La chronique
Il y a des livres qui traînent dans la pile à lire malgré les recommandations répétées, les avis enthousiastes croisés un peu partout en ligne, les « mais lis-le, tu vas adorer » qui s'accumulent sans faire céder. L'Enfant aux cailloux appartenait à cette catégorie. Résultat : il n'a pas loupé.
Sophie Loubière, découverte totale pour ma part, signe ici un thriller psychologique ancré dans un quotidien très ordinaire.
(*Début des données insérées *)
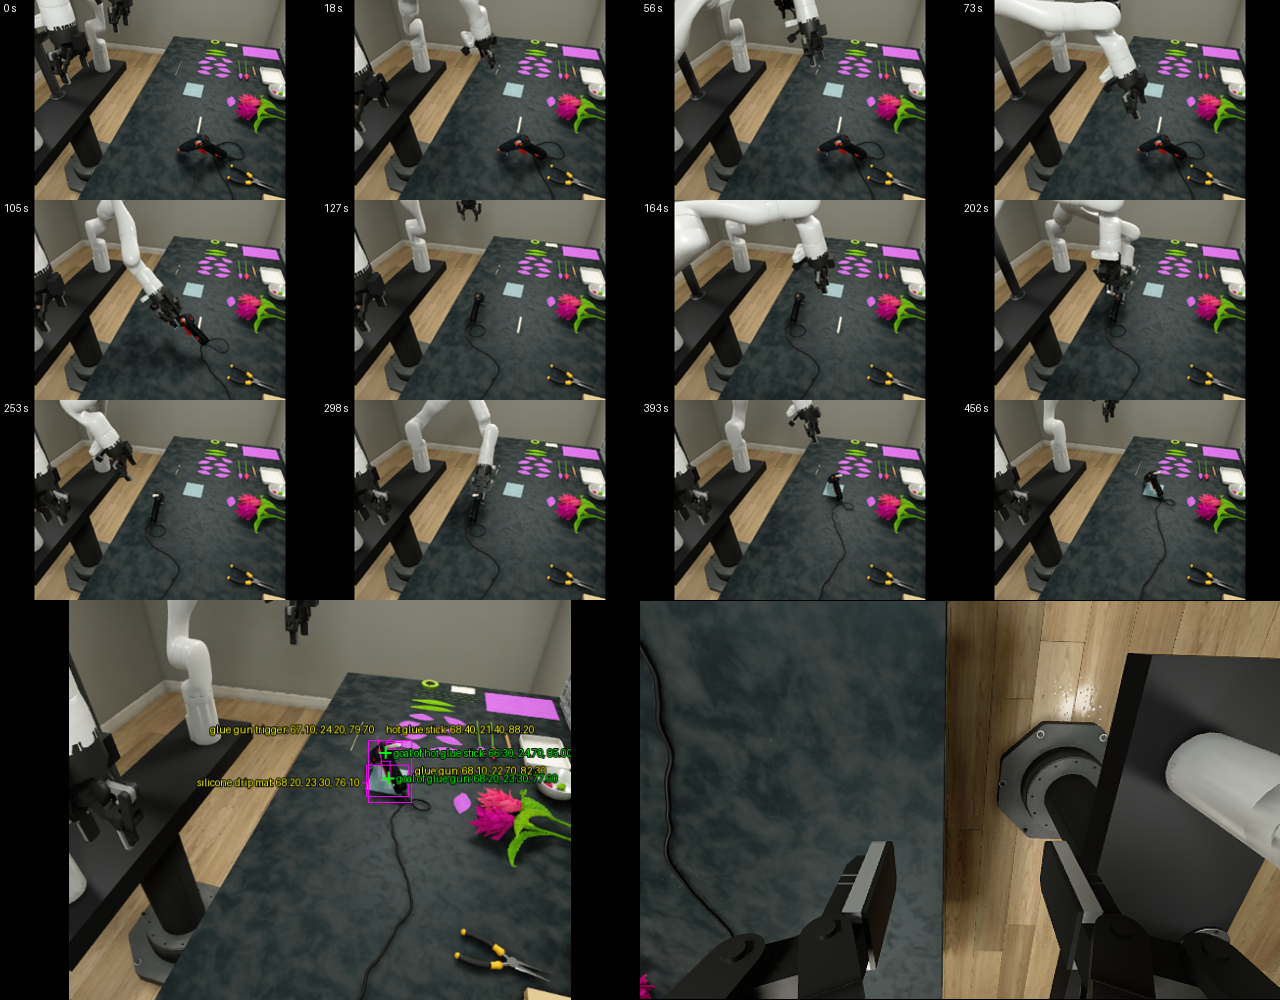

Et c'est précisément ce point qui rend le roman aussi dérangeant : tout semble plausible, proche, presque banal, avant de glisser peu à peu vers une inquiétude plus profonde.
Elsa Préau est une retraitée solitaire qui observe depuis sa fenêtre la famille nouvellement installée à côté de sa maison. Parmi les allées et venues du quotidien, elle remarque un détail qui la glace. Un petit garçon triste, maigre, visiblement maltraité, qui semble lui envoyer des signaux de détresse.
Sauf que cet enfant n'apparaît nulle part : ni dans les registres scolaires, ni dans le livret de famille des voisins. Et quand Elsa alerte les services sociaux puis la police, la réponse est unanime. Cet enfant n'existe pas.
« On ne sait jamais vraiment où se situe la vérité, et cette ambiguïté permanente alimente une tension sourde qui ne lâche pas. »
Elsa n'est pas le genre de personnage avec lequel on s'installe confortablement. Seule, parfois agaçante dans ses certitudes, difficile à cerner, elle ne cherche pas forcément l'affection du lecteur. Ce choix narratif rend pourtant le roman très efficace.
On ne sait jamais vraiment où se situe la vérité, et cette ambiguïté permanente autour de la narratrice alimente une tension sourde qui ne lâche pas. Elsa est-elle lucide ? Paranoïaque ? Les deux à la fois ? Loubière entretient le doute avec une vraie maîtrise, et le lecteur avance sans jamais trouver de sol ferme sous les pieds.
Car L'Enfant aux cailloux est avant tout une machine à lire. Les chapitres sont courts, très courts, le genre qui supprime mentalement toute bonne raison de poser le livre. On l'enchaîne d'une traite, happé par un rythme qui laisse peu d'espace pour souffler.
Loubière manipule son lecteur avec un fair-play réjouissant. C'est le jeu, on le sait, et c'est précisément pour ça qu'on lit du thriller. Deux twists viennent secouer le récit en cours de route : l'un se devine assez facilement si l'on est habitué du genre, l'autre bien moins. Les deux fonctionnent, et le second, en particulier, redistribue les cartes avec une efficacité redoutable.
La plume, elle, est volontairement simple. Certains diront simpliste, et ils n'auront pas tort. C'est le point qui pourrait déranger les lecteurs en quête d'une écriture plus travaillée, plus littéraire. Mais à une cadence pareille, la question finit par ne plus vraiment se poser. On avance trop vite pour s'y attarder longuement, et l'histoire rattrape ce que le style ne donne pas.
Une découverte convaincante, une première rencontre avec Sophie Loubière qui donne envie d'explorer le reste de son oeuvre. Et une lecture qui rappelle une vérité toute simple : parfois, il suffit d'écouter les avis en ligne.